Regional organization stemmed from the same order for groups for online shopping at CIMEX-owned stores. In fact, many people are exchanging items while waiting to buy on Tu Envio. They read messages announcing the idea of an exchange.
“I reached this group from other groups I’m in, online shopping ones,” Marian Arias Viciedo remembers. She’s a user of DandoYDando Chat. “It was being advertised and I decided to sign up to see what the deal was. Basically, it’s like going back to the Stone Age, when people would exchange goods. But it’s solved quite a few problems.”

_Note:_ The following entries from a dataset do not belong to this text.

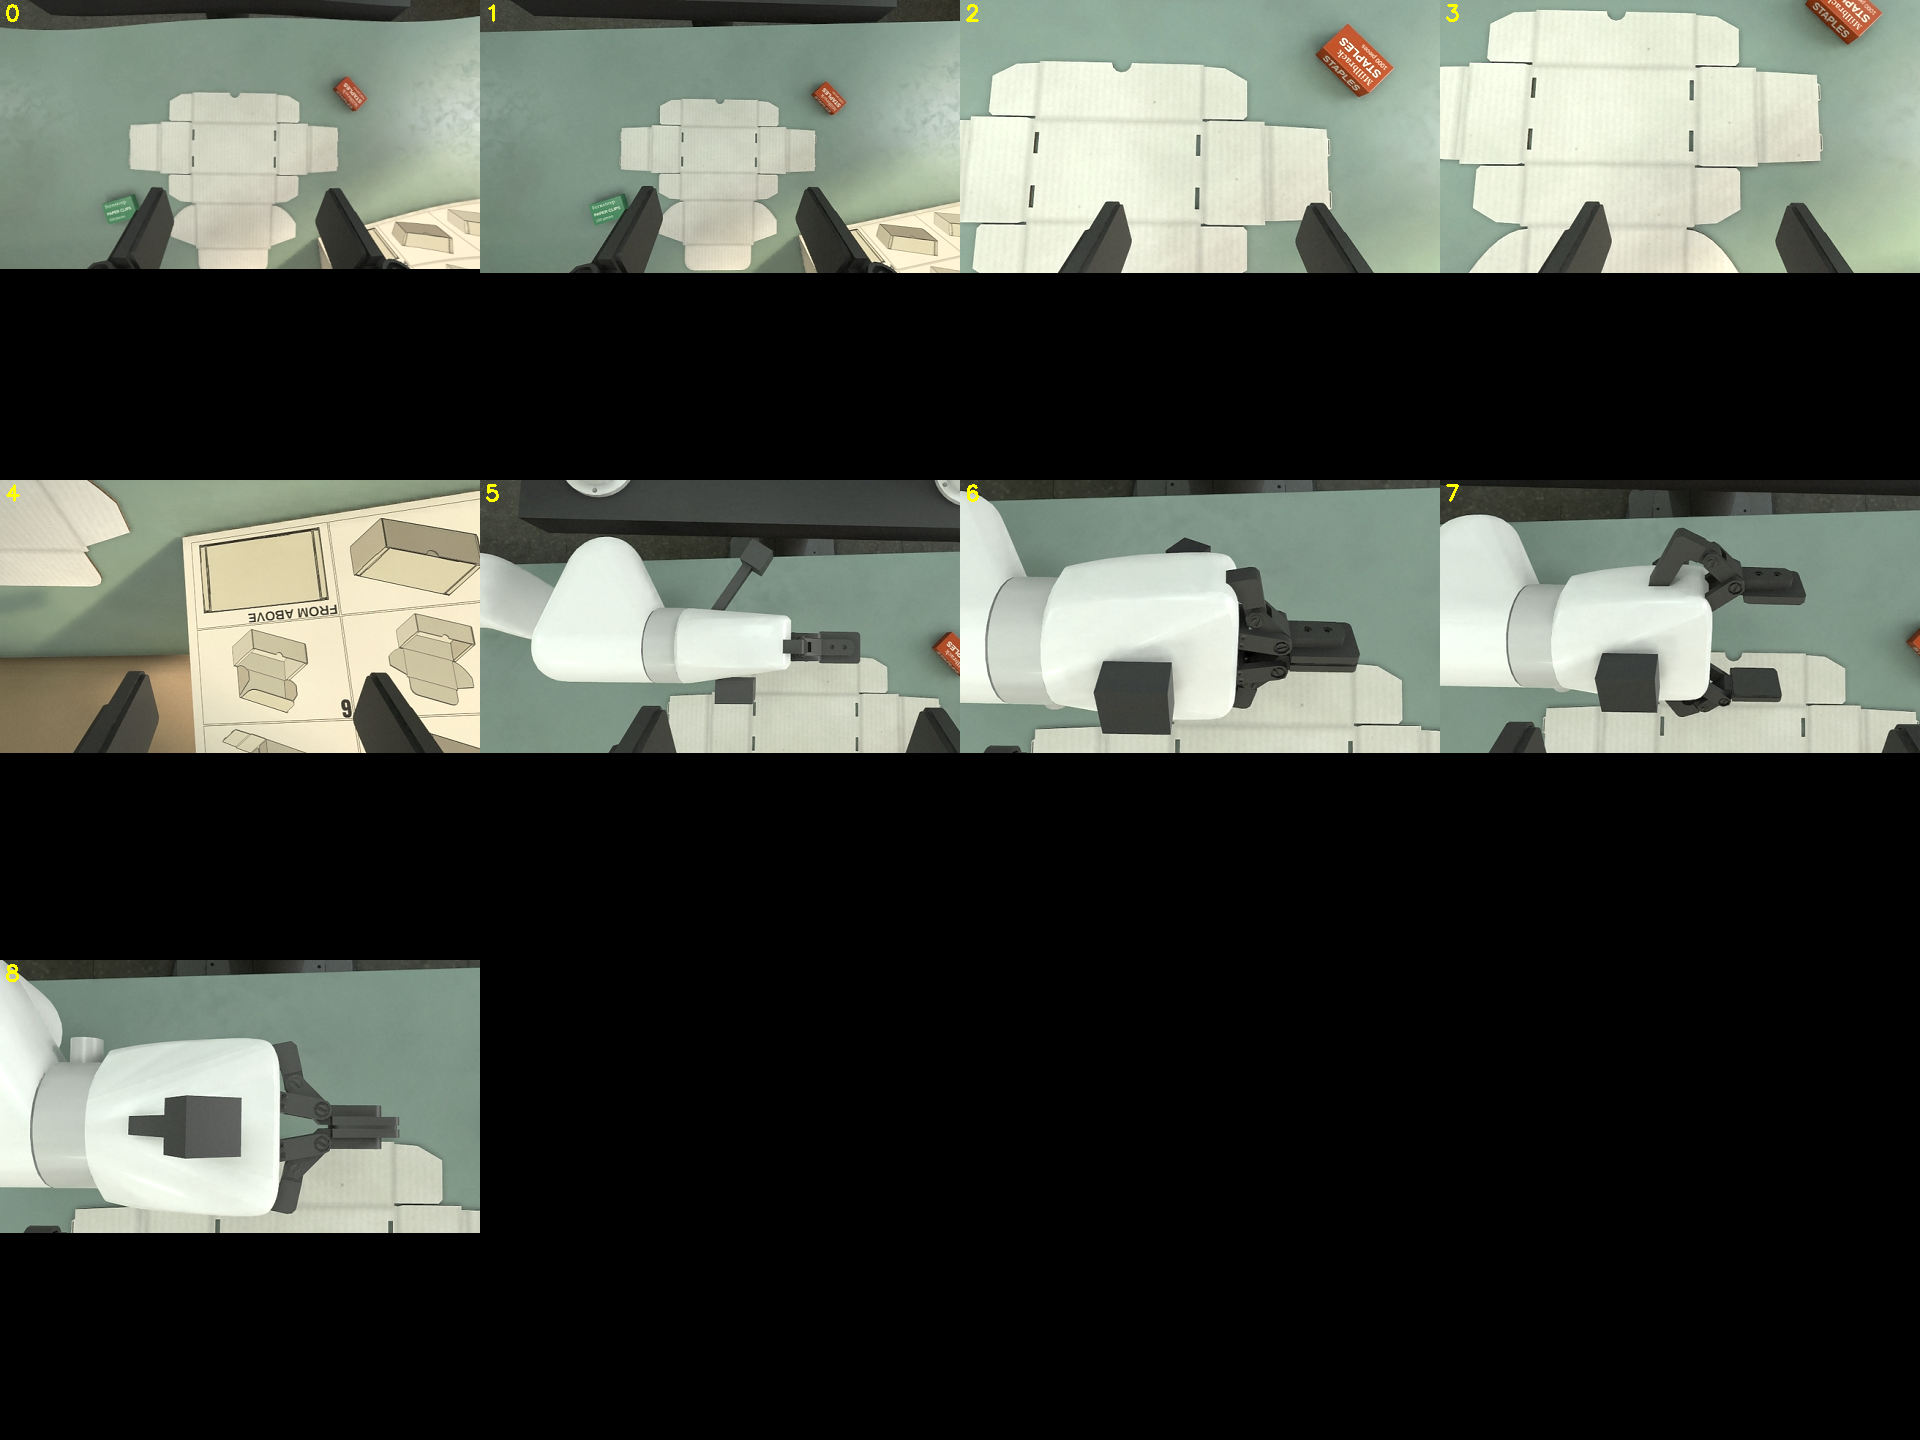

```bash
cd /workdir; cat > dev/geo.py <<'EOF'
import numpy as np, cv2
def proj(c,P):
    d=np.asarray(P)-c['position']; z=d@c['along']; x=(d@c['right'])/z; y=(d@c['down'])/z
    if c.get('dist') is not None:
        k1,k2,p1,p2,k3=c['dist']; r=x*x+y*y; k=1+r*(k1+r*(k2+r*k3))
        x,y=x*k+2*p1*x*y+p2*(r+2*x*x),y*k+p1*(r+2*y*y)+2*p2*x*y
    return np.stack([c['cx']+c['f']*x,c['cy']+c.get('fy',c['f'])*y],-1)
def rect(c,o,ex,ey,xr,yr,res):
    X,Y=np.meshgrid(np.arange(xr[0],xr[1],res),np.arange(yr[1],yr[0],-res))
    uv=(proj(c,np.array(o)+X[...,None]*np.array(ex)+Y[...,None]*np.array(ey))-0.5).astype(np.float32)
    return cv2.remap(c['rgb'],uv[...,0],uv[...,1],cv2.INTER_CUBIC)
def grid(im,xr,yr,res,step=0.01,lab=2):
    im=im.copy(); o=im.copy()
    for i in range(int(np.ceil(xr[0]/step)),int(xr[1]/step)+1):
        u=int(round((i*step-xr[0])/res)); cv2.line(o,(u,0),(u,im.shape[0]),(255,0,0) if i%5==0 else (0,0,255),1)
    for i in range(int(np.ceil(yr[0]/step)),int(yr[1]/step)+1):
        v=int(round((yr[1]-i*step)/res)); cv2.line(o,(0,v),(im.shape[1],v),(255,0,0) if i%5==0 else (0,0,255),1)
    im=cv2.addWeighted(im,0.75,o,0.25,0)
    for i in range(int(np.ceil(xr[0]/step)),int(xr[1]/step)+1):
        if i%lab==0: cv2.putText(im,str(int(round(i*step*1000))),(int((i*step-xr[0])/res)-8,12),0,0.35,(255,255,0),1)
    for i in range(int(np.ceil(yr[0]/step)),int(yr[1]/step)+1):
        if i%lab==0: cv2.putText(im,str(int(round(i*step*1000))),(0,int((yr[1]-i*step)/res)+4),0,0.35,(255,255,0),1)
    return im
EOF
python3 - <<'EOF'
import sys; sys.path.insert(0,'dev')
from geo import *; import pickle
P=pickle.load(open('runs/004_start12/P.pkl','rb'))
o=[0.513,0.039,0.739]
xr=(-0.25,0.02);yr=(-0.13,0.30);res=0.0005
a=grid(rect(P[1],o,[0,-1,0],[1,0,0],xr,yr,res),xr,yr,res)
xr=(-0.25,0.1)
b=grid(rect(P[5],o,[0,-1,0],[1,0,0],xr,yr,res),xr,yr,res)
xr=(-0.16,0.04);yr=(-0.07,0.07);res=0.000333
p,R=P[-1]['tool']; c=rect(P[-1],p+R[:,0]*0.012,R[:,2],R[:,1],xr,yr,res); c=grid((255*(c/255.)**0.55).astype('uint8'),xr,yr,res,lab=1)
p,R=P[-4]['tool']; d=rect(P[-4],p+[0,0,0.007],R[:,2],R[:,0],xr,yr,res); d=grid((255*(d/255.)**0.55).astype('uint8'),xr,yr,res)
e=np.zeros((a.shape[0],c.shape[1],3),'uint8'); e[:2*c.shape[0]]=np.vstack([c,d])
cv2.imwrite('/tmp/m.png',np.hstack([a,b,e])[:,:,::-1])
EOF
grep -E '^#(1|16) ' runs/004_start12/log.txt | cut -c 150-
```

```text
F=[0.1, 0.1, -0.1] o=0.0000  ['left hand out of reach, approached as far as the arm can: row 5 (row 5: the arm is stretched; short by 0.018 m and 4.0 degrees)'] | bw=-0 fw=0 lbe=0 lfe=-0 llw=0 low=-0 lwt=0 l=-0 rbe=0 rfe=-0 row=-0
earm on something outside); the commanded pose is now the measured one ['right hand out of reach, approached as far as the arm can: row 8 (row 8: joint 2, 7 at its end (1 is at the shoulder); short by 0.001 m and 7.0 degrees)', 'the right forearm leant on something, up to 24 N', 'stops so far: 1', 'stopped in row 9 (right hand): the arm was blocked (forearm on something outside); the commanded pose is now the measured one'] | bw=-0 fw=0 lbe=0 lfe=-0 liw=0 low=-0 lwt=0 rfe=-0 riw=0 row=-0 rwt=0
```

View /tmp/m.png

Bartering isn’t new in Cuba
Bartering in Cuba isn’t just something happening during the COVID-19 pandemic. Many people remember it from the toughest years of the 1990s Special Period. Many Cubans also found exchanges to be a way for them to get the items they needed.
“Having money isn’t always enough,” Yanet Pulido explains. “Back then, people would exchange whatever they had a little extra of for things they needed. I know some people who have even swapped medicine. It’s a valid initiative, although some people mock us and even call us “Indians”.
Medicines are hard to get a hold of right now, Ariadna Rodriguez Carratala weighs in. “I have managed to get Meclizina on DandoYDando Chat, which you couldn’t find in drugstores. I swapped cooking oil for it. I needed Bisacodilo one time, which isn’t being produced, and I swapped powdered milk for it,” she adds. According to her, some medicines can only be found like this. Medicines that aren’t available in national and international drugstores. Likewise, it’s hard for families abroad to send them over now with our air borders closed.
These groups will remain until supply is closer to meeting demand and products are efficiently distributed in every municipality. For the time being, bartering on Telegram continues to win over new followers.
“This exchange group is a great idea,” Marian Arias Viciedo says. “To tell you the truth, many people, including myself, resolve a lot of their problems. This comes with the added bonus of not having to wait in the lines.”